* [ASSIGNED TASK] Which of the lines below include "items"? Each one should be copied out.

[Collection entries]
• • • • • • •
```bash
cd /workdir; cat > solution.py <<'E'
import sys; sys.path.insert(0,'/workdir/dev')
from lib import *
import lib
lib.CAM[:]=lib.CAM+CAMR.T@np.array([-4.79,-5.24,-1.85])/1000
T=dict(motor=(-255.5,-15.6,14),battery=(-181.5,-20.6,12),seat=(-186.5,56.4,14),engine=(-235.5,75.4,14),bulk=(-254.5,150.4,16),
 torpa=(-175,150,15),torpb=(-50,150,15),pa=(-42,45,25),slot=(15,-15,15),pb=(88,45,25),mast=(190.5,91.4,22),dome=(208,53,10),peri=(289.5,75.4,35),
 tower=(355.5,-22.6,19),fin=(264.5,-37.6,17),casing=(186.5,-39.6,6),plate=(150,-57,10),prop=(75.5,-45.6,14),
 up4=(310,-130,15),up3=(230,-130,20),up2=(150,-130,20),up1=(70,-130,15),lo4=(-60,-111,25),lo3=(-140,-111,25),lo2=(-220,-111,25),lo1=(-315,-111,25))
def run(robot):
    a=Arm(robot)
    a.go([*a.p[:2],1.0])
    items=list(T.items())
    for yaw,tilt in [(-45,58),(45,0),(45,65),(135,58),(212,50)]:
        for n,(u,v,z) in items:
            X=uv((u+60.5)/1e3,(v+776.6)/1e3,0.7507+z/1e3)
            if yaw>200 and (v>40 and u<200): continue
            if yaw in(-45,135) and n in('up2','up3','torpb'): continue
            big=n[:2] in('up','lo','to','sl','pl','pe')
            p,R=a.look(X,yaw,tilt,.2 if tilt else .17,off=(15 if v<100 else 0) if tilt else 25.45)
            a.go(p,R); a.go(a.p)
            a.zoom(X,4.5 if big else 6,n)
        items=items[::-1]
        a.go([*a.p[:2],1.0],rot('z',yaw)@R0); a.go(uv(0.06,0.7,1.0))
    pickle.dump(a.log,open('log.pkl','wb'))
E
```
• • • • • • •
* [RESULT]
    items=list(T.items())
        for n,(u,v,z) in items:
        items=items[::-1]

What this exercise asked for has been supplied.